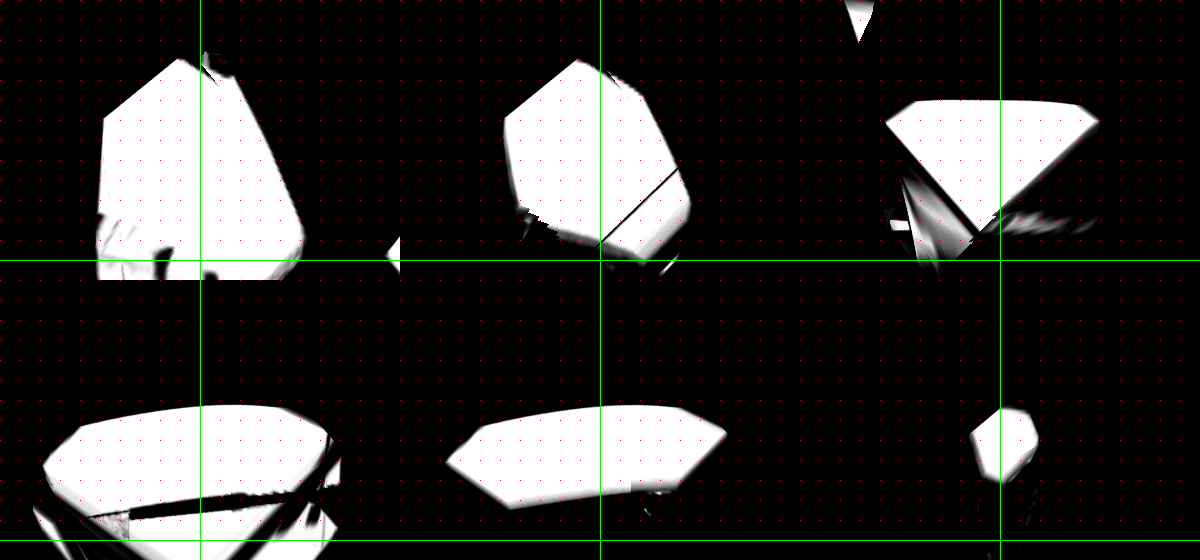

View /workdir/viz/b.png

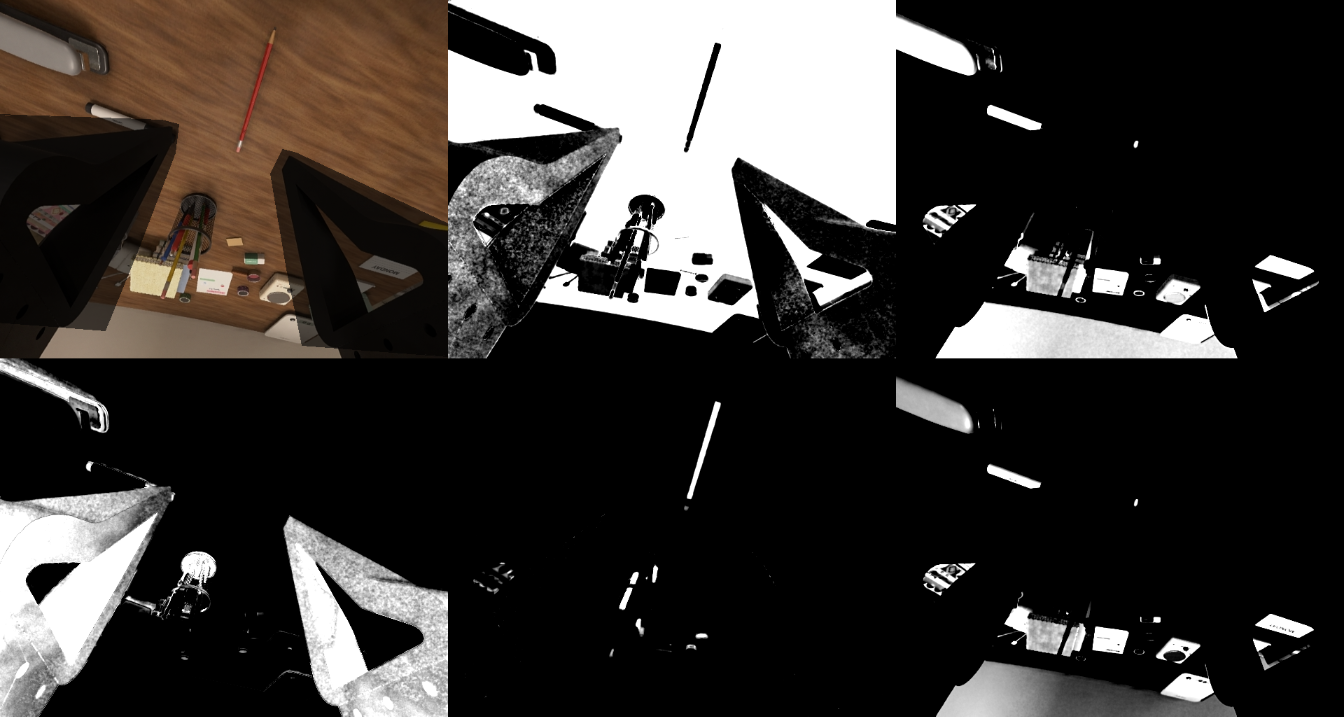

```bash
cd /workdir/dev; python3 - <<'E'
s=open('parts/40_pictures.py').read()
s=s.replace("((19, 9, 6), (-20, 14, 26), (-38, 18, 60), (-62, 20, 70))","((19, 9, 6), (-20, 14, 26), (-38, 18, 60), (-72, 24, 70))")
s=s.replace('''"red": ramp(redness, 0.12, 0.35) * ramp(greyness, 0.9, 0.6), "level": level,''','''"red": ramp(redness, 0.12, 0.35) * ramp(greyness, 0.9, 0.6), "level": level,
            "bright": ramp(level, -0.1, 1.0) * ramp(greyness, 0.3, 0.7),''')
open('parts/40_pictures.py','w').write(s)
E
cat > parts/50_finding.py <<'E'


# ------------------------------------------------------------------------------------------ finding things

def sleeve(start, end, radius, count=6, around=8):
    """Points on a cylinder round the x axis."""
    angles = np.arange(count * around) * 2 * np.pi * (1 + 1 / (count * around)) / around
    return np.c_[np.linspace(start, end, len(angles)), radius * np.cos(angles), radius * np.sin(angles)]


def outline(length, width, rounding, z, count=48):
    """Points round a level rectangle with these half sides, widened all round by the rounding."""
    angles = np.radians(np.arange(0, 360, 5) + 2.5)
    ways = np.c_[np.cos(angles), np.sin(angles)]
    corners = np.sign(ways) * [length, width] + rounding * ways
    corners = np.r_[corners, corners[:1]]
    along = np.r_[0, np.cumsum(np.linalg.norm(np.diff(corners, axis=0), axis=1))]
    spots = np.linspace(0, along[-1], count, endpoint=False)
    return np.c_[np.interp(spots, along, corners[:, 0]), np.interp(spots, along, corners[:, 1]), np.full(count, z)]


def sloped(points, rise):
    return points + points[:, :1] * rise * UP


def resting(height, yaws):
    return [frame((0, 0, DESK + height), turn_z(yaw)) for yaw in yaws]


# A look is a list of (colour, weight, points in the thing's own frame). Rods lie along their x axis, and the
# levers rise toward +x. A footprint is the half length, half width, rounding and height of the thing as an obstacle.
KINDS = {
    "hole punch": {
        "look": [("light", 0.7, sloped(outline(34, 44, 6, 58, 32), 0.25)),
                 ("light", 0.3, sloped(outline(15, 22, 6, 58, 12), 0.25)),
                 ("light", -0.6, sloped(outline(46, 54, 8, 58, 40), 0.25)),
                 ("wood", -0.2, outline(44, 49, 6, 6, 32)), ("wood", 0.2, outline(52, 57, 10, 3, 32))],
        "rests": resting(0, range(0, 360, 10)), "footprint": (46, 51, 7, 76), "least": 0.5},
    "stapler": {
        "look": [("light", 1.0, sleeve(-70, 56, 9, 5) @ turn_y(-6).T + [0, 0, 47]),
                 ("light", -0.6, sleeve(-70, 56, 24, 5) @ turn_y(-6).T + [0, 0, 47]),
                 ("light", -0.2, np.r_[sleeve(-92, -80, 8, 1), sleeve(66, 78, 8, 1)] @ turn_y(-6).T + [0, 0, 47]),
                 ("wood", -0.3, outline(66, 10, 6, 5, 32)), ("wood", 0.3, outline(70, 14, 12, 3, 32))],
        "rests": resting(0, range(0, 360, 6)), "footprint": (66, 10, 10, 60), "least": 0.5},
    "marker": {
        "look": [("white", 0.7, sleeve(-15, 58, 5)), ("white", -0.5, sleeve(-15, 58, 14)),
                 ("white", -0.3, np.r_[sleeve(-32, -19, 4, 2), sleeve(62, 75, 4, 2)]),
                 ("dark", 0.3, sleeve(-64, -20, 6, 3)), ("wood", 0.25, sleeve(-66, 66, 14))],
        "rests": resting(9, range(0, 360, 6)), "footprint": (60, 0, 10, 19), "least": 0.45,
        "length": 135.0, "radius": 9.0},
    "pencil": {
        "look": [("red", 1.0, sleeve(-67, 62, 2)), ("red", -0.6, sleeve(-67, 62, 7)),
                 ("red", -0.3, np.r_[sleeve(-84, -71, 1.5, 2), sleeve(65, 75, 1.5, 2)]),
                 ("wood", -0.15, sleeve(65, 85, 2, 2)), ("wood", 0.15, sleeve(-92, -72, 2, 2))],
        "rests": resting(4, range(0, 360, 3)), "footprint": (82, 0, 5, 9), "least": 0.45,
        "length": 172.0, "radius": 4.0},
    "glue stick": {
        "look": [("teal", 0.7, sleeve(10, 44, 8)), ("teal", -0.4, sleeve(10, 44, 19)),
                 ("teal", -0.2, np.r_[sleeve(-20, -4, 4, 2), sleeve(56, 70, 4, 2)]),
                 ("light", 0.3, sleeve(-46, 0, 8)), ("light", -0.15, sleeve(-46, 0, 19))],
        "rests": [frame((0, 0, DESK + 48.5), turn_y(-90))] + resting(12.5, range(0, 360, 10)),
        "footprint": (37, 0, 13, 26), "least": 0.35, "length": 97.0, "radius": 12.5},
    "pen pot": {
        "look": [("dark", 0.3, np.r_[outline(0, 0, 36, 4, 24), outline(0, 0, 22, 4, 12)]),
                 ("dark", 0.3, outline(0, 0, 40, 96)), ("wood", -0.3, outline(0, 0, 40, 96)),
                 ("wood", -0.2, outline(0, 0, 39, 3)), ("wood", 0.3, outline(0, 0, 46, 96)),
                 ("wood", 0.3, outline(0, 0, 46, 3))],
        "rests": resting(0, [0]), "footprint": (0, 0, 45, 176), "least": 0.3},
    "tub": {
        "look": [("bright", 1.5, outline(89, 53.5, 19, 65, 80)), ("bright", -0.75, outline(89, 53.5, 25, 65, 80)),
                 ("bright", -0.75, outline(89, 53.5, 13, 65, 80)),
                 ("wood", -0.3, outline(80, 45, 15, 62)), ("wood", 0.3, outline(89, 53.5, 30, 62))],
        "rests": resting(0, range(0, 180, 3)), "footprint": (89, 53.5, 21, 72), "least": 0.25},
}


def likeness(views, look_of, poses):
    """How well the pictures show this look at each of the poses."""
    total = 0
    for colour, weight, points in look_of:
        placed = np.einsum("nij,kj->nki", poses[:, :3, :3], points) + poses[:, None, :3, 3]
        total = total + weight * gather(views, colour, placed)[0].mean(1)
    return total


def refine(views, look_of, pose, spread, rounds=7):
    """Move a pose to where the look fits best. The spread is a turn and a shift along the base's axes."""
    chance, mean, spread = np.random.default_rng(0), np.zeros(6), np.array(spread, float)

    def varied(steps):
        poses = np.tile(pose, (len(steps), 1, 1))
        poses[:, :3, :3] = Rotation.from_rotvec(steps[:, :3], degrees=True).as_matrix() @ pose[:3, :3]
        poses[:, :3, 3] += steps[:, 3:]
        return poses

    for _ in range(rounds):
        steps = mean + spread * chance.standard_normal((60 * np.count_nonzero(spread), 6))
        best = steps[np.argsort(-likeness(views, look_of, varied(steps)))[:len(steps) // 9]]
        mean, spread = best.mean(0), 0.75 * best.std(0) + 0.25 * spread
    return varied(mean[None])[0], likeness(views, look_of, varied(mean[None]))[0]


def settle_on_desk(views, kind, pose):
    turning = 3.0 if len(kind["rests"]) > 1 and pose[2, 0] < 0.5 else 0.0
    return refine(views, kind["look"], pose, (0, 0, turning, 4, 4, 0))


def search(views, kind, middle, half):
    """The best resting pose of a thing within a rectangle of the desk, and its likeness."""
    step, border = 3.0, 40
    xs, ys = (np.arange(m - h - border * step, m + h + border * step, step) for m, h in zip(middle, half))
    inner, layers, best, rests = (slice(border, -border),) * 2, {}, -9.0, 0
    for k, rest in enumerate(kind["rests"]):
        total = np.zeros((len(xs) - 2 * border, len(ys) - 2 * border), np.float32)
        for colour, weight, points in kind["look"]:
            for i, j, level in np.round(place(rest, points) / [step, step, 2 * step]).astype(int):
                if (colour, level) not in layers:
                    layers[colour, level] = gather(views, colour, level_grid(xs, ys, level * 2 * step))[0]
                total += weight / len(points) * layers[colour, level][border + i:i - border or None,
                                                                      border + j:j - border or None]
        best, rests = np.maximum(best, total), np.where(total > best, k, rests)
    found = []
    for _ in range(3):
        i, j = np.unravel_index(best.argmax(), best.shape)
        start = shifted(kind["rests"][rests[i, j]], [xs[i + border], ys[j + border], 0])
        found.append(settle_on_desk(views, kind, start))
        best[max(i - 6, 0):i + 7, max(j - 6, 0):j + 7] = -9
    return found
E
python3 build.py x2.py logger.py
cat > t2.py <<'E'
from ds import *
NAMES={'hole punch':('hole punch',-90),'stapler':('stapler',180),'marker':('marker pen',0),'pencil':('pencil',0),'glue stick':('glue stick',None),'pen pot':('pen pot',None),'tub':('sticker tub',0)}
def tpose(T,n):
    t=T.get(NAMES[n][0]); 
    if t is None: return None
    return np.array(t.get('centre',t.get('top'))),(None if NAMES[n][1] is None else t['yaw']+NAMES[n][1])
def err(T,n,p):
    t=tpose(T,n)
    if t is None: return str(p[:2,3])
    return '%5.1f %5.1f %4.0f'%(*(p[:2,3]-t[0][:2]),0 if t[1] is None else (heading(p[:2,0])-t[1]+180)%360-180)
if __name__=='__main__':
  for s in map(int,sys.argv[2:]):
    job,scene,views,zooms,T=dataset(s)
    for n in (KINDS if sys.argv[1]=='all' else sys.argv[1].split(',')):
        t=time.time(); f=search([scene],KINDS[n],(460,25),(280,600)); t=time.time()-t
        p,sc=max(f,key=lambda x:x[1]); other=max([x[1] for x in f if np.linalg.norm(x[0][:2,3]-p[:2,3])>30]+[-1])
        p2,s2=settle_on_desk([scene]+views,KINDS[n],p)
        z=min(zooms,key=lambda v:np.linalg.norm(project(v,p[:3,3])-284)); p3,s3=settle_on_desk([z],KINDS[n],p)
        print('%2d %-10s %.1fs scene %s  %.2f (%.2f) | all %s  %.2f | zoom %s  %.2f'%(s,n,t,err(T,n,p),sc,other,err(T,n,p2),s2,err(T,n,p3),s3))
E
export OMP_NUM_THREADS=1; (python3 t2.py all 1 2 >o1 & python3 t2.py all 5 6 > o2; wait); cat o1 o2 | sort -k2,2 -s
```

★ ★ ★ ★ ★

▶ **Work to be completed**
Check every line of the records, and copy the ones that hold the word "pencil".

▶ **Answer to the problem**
    "pencil": {
NAMES={'hole punch':('hole punch',-90),'stapler':('stapler',180),'marker':('marker pen',0),'pencil':('pencil',0),'glue stick':('glue stick',None),'pen pot':('pen pot',None),'tub':('sticker tub',0)}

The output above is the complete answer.